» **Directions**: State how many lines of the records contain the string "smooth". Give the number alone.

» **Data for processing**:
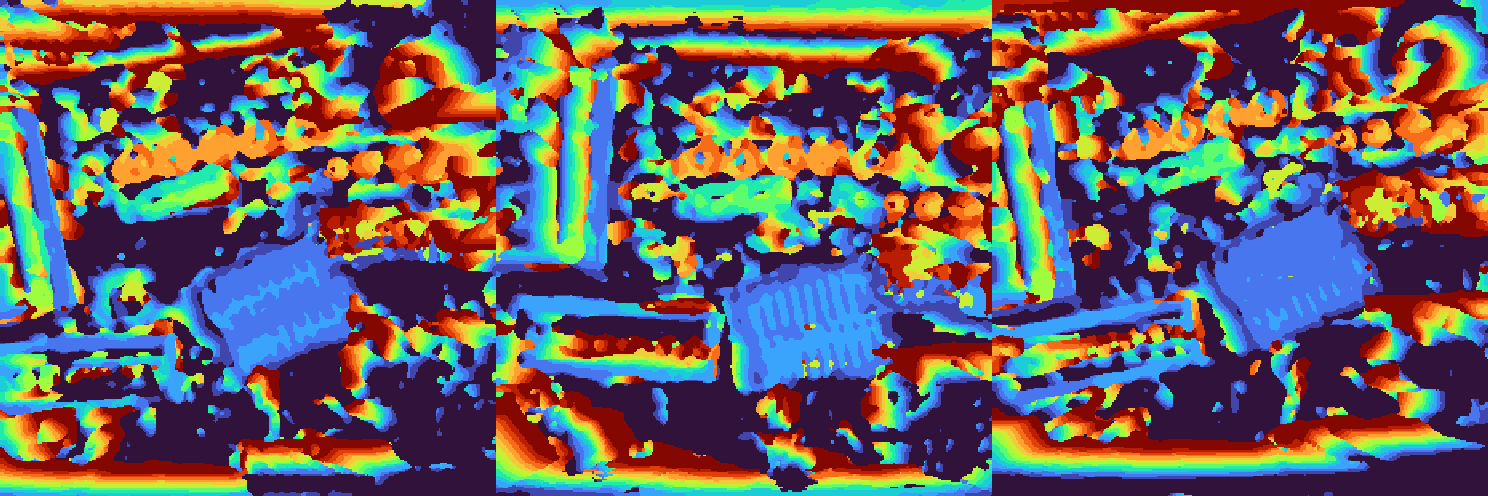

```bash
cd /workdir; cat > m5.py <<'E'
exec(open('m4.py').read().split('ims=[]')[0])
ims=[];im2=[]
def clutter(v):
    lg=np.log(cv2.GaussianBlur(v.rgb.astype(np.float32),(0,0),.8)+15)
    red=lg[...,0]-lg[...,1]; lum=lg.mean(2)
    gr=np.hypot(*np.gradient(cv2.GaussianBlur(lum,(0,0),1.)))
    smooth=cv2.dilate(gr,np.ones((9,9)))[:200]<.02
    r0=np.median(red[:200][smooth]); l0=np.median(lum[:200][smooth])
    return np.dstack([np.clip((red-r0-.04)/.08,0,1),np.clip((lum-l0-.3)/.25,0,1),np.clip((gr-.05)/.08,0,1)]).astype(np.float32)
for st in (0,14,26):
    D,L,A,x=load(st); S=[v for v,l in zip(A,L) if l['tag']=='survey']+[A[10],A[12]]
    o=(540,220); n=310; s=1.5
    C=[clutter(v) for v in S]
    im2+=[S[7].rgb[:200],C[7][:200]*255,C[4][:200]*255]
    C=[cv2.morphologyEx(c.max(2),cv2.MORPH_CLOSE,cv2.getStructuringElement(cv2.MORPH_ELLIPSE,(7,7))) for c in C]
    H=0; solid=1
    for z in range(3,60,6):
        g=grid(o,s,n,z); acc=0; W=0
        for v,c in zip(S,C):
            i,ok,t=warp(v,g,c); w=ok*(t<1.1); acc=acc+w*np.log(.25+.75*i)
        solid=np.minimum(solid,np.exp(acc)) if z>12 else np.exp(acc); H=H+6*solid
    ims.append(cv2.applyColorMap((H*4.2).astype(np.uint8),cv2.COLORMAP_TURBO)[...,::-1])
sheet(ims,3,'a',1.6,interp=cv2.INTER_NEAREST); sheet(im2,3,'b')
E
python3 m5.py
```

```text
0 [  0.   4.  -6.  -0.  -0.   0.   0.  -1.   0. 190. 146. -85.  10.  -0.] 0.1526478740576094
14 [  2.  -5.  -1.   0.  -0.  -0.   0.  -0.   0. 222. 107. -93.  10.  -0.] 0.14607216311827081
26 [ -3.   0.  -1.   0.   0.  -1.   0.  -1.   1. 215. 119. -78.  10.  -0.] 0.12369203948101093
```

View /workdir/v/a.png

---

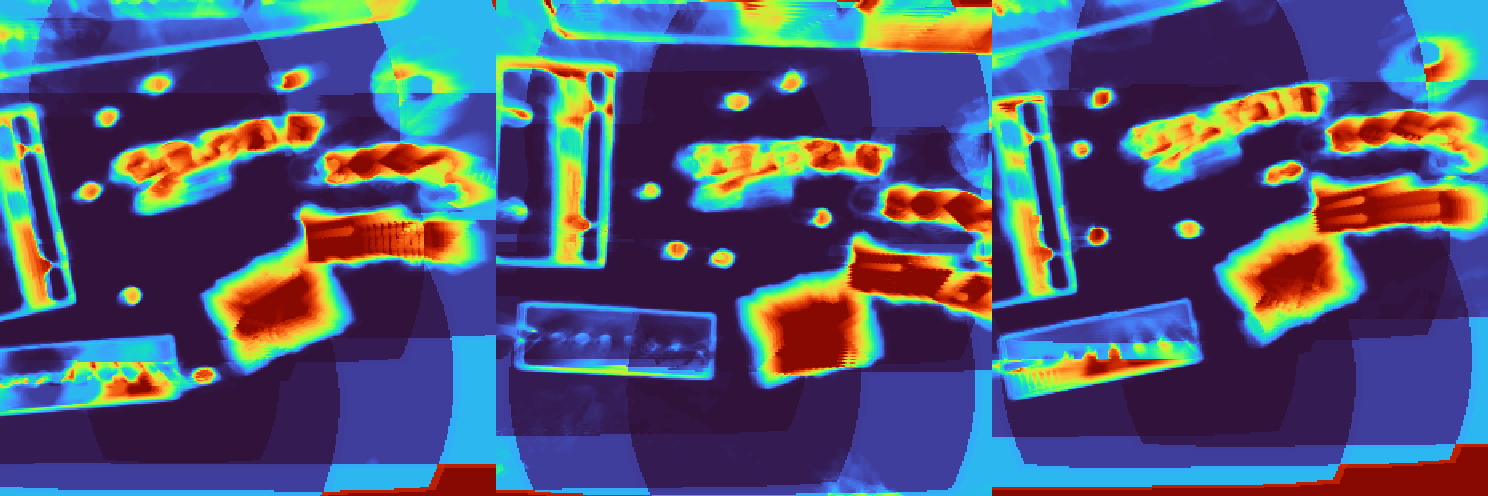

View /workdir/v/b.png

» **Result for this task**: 2